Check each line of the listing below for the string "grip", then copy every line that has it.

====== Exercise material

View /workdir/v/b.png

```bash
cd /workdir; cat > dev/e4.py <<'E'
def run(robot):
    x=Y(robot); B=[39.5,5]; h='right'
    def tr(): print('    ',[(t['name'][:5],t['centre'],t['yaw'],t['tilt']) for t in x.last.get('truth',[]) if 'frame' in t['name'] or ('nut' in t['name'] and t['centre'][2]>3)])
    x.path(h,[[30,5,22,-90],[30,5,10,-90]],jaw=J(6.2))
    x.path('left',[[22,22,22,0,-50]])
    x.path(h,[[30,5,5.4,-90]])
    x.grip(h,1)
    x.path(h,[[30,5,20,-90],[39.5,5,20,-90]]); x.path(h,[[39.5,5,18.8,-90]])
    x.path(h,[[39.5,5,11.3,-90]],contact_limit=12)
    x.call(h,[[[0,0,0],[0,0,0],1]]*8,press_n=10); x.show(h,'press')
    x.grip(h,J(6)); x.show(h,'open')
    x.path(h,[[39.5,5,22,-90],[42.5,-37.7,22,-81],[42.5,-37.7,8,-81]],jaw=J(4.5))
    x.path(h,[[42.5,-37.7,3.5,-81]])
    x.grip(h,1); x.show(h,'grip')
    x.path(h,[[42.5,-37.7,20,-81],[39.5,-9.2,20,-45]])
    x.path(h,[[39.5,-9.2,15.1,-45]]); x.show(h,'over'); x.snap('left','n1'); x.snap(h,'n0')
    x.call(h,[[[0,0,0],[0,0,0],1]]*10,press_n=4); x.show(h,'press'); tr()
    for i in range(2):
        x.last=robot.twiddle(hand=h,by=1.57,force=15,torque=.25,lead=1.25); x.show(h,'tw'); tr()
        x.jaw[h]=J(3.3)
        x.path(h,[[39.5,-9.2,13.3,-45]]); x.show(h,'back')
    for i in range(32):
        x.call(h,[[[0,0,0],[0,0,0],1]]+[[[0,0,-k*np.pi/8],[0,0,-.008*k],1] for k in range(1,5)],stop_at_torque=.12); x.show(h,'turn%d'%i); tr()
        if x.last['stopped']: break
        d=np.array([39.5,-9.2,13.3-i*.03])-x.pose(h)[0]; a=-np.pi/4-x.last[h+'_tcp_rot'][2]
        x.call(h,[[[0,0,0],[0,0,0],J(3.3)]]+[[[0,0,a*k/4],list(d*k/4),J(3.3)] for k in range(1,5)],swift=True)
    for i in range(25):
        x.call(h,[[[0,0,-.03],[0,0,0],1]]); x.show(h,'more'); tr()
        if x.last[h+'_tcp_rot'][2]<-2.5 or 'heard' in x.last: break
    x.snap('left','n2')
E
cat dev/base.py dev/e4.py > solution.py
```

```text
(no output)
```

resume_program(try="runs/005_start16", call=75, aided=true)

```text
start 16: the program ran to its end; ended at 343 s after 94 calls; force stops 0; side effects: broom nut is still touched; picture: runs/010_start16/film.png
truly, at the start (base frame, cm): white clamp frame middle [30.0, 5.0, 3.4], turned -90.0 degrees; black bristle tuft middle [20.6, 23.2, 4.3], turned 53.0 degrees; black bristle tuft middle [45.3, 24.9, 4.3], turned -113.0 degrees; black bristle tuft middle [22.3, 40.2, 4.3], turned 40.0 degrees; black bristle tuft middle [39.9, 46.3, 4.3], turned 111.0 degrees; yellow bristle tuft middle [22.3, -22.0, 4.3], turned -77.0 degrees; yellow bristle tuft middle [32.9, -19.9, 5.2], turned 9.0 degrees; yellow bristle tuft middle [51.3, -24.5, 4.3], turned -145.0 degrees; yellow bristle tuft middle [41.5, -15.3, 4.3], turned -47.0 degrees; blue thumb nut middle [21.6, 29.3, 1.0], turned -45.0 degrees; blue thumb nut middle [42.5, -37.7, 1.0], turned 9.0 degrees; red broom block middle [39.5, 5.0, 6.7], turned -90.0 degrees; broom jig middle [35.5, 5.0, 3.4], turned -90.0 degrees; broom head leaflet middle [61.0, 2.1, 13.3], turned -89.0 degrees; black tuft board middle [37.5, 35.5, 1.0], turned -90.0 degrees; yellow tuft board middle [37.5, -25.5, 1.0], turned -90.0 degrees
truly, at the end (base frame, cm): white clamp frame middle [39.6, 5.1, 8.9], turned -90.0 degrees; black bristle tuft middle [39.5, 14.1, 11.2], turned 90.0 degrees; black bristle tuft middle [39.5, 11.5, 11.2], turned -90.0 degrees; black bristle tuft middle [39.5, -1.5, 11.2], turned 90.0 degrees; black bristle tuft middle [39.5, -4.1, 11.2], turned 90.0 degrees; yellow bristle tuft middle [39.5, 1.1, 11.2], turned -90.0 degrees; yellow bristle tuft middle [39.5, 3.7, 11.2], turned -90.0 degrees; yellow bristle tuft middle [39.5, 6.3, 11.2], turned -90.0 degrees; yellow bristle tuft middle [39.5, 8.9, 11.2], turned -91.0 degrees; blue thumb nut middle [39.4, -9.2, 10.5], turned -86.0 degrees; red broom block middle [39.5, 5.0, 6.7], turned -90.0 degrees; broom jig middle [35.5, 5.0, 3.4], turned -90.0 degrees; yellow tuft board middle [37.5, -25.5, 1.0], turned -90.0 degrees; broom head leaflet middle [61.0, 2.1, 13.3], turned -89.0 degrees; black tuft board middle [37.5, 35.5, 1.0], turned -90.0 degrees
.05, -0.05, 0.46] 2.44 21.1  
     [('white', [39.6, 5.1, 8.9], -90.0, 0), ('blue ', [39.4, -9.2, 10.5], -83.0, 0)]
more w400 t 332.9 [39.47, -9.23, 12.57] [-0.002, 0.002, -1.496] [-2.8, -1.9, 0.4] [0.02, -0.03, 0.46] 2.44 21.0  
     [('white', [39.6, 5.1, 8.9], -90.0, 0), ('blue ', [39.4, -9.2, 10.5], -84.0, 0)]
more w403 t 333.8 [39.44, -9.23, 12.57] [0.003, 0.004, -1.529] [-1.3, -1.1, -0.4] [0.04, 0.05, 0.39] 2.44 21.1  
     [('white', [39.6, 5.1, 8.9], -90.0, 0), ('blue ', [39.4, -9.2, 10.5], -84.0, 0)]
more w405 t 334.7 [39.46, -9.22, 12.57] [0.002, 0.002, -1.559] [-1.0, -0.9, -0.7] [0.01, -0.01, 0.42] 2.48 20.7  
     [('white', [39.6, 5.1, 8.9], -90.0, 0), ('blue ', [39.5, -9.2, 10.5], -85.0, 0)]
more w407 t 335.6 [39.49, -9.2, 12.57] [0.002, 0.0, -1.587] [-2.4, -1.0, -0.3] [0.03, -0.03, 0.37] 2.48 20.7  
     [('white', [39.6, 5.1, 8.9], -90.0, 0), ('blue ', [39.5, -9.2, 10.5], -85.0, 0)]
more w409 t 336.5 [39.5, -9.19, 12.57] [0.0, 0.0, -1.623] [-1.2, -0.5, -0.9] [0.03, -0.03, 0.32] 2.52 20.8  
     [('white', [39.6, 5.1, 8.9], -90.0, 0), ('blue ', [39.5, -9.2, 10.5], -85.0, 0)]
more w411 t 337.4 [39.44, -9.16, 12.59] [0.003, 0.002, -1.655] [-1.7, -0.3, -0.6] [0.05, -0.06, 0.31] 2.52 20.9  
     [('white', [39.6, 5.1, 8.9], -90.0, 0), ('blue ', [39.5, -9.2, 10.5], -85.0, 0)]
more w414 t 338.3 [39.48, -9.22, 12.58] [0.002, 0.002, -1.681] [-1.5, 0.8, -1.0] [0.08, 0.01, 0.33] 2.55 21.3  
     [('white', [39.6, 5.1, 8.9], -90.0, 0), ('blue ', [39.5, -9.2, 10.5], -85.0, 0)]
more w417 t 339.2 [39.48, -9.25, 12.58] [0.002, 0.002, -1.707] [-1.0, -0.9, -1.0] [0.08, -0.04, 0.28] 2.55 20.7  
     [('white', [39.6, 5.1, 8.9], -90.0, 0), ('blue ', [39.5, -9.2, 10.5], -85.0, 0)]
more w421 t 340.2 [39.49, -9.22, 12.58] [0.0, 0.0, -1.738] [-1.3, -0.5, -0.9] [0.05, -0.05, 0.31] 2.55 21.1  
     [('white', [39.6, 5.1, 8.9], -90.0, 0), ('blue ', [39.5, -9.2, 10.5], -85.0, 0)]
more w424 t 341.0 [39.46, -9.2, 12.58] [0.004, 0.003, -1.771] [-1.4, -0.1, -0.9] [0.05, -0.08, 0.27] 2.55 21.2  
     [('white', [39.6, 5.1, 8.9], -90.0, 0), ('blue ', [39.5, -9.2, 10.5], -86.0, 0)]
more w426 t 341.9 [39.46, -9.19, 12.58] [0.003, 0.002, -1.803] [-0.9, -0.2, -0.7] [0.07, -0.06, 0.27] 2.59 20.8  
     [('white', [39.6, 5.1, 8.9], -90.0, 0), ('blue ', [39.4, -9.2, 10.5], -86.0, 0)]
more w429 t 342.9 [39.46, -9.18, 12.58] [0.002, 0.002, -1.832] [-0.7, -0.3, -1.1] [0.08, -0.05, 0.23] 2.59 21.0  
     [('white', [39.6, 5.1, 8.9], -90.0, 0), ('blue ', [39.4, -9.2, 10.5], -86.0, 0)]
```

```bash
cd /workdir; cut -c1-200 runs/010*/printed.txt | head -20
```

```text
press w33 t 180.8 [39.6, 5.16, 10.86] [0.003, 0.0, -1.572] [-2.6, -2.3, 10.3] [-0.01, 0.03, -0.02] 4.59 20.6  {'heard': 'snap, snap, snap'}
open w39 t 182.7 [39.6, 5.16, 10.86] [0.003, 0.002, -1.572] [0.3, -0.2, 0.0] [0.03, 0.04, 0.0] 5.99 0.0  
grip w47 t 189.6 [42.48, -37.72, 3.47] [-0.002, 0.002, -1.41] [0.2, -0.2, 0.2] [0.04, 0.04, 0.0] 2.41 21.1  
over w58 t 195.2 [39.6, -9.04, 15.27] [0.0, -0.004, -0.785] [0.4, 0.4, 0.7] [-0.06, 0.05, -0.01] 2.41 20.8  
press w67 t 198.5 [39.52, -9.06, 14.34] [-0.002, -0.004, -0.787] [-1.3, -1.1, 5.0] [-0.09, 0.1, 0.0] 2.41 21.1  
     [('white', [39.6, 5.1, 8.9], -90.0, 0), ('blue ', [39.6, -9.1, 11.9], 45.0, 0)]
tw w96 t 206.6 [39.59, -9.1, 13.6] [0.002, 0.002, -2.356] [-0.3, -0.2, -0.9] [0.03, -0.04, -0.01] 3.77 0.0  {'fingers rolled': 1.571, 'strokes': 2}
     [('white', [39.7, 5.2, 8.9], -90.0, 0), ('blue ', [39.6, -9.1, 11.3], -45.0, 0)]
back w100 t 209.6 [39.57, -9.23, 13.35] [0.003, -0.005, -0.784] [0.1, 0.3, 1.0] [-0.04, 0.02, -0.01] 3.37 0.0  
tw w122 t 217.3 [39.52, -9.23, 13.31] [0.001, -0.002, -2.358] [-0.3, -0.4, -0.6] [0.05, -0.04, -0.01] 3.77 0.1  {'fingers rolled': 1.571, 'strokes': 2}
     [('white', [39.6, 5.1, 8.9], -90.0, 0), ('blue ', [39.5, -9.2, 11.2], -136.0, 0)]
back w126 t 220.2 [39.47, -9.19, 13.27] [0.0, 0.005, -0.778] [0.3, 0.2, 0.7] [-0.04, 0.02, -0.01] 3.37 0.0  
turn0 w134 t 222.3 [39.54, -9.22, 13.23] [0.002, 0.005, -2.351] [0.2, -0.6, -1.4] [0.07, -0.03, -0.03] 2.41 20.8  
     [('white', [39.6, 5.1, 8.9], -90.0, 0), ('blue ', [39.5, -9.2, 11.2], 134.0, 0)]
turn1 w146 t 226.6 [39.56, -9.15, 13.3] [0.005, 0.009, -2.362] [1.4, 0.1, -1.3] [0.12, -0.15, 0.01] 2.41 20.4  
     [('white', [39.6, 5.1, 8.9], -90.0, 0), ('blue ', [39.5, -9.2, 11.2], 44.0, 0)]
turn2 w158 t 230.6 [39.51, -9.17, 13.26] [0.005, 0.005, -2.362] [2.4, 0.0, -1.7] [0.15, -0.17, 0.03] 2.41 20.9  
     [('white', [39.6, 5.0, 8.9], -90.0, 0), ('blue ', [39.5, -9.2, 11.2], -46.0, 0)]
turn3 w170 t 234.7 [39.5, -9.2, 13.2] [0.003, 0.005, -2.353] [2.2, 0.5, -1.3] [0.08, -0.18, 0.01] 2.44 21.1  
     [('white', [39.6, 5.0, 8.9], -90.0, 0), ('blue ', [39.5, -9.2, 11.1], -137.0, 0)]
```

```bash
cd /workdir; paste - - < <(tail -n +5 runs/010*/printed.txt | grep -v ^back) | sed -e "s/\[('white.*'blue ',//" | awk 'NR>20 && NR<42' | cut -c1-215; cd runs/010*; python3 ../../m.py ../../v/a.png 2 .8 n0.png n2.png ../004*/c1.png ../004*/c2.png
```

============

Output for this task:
    x.grip(h,1)
    x.grip(h,J(6)); x.show(h,'open')
    x.grip(h,1); x.show(h,'grip')
grip w47 t 189.6 [42.48, -37.72, 3.47] [-0.002, 0.002, -1.41] [0.2, -0.2, 0.2] [0.04, 0.04, 0.0] 2.41 21.1  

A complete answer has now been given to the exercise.